Division of Metabolism, Endocrinology and Nutrition, University of Washington, 1959 NE Pacific Street, Box 356426, Seattle, WA 98195, USA.
Endocrinol Metab Clin North Am. 2010 Sep;39(3):595-608. doi: 10.1016/j.ecl.2010.05.014.

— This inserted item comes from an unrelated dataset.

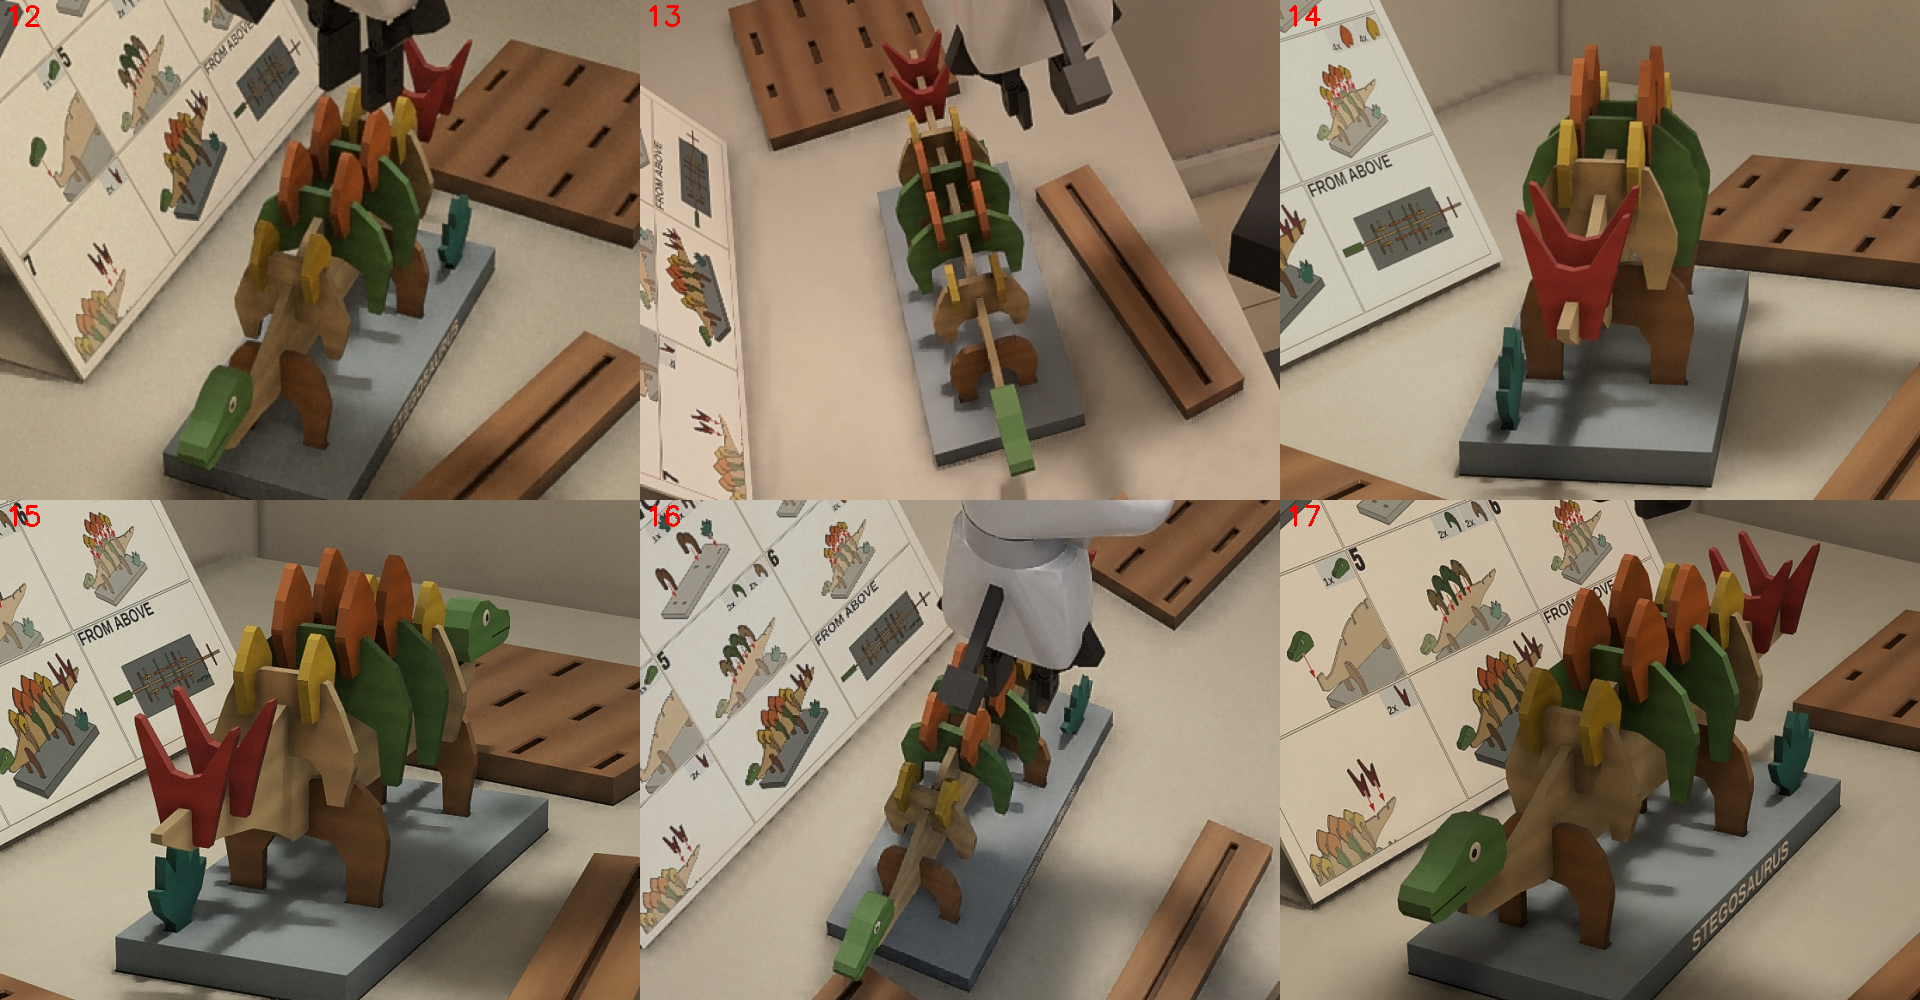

Type 1 diabetes poses unique inpatient challenges because of the risks of diabetic ketoacidosis, uncontrolled hyperglycemia, and hypoglycemia. Although newer insulin analogs and insulin pumps provide means for improved glycemic control, they can be daunting for nonexperts. This article focuses on inpatient and perioperative insulin management of stable, nonketotic, nonpregnant adults and children with type 1 diabetes. These principles can also be applied to patients with steroid-induced hyperglycemia.
1 型糖尿病患者在住院期间面临独特的挑战,因为他们存在糖尿病酮症酸中毒、血糖控制不佳和低血糖的风险。虽然新型胰岛素类似物和胰岛素泵为改善血糖控制提供了手段,但对于非专业人员来说,它们可能令人望而生畏。本文重点介绍稳定、非酮症、非妊娠的 1 型糖尿病成年患者和儿童患者的住院和围手术期胰岛素管理。这些原则也适用于因类固醇引起的高血糖患者。